19 abril 2021 15:26

Teorema del límite central (CLT)

¿Qué es el teorema del límite central (CLT)?

En el estudio de la teoría de la probabilidad, el teorema del límite central (CLT) establece que la distribución de la muestra se aproxima a una distribución normal (también conocida como «curva de campana») a medida que el tamaño de la muestra aumenta, asumiendo que todas las muestras son idénticas en tamaño, e independientemente de la forma de distribución de la población.

Dicho de otra manera, CLT es una teoría estadística que establece que dado un tamaño de muestra suficientemente grande de una población con un nivel finito de varianza, la media de todas las muestras de la misma población será aproximadamente igual a la media de la población. Además, todas las muestras seguirán un patrón de distribución normal aproximado, siendo todas las varianzas aproximadamente iguales a la varianza de la población, dividida por el tamaño de cada muestra.

Conclusiones clave

  • El teorema del límite central (CLT) establece que la distribución de las medias muestrales se aproxima a una distribución normal a medida que aumenta el tamaño de la muestra.
  • Los tamaños de muestra iguales o superiores a 30 se consideran suficientes para que el CLT se mantenga.
  • Un aspecto clave de CLT es que el promedio de las medias de la muestra y las desviaciones estándar serán iguales a la media y la desviación estándar de la población.
  • Un tamaño de muestra suficientemente grande puede predecir con precisión las características de una población.

Aunque este concepto fue desarrollado por primera vez por Abraham de Moivre en 1733, no fue nombrado formalmente hasta 1930, cuando el célebre matemático húngaro George Polya lo denominó oficialmente el Teorema del límite central.1

Comprensión del teorema del límite central (CLT)

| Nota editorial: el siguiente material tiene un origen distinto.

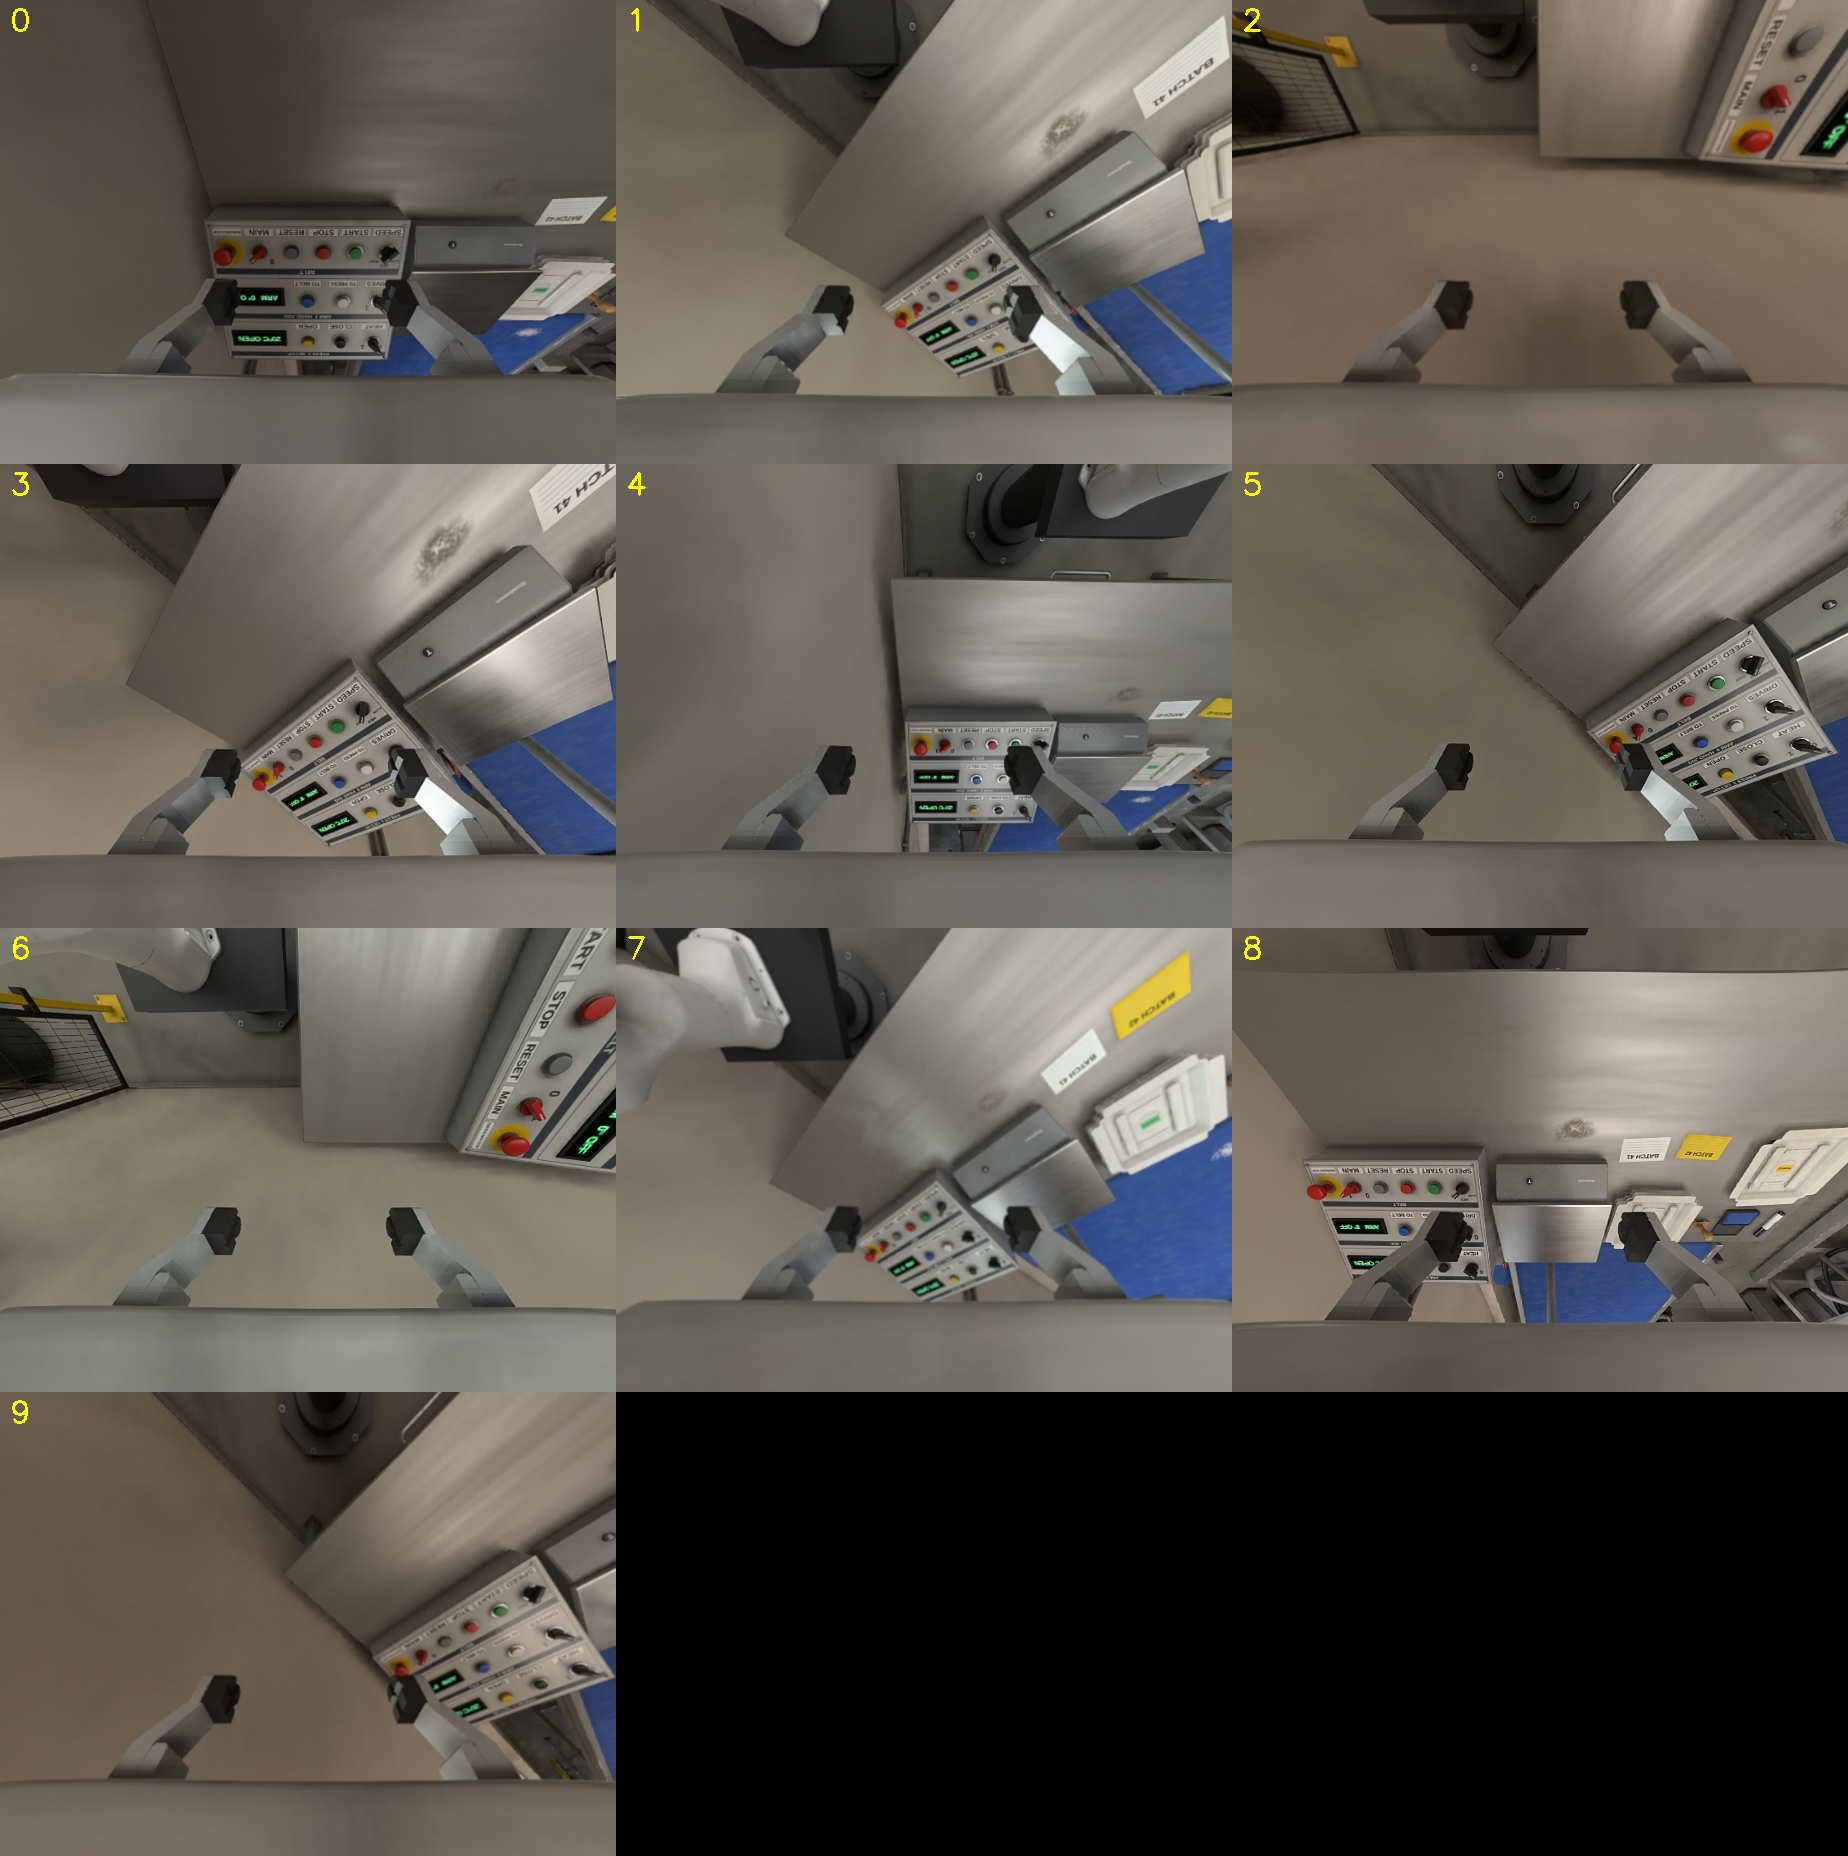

Según el teorema del límite central, la media de una muestra de datos estará más cerca de la media de la población general en cuestión, a medida que aumenta el tamaño de la muestra, a pesar de la distribución real de los datos. En otras palabras, los datos son precisos si la distribución es normal o aberrante.

Como regla general, los tamaños de muestra iguales o superiores a 30 se consideran suficientes para que se mantenga el CLT, lo que significa que la distribución de las medias muestrales se distribuye de manera bastante normal. Por lo tanto, cuantas más muestras se tomen, más los resultados graficados tomarán la forma de una distribución normal.

El teorema del límite central presenta un fenómeno en el que el promedio de las medias muestrales y las desviaciones estándar son iguales a la media y la desviación estándar de la población, lo que es extremadamente útil para predecir con precisión las características de las poblaciones.

El teorema del límite central en finanzas

El CLT es útil cuando se examinan los rendimientos de una acción individual o índices más amplios, porque el análisis es simple, debido a la relativa facilidad de generar los datos financieros necesarios. En consecuencia, los inversores de todo tipo confían en el CLT para analizar la rentabilidad de las acciones, construir carteras y gestionar el riesgo.

Digamos, por ejemplo, que un inversor desea analizar el rendimiento general de un índice bursátil que comprende 1000 acciones. En este escenario, ese inversor puede simplemente estudiar una muestra aleatoria de acciones para cultivar los rendimientos estimados del índice total. Se deben muestrear al menos 30 acciones seleccionadas al azar, en varios sectores, para que se mantenga el teorema del límite central. Además, las acciones previamente seleccionadas deben intercambiarse con diferentes nombres, para ayudar a eliminar el sesgo.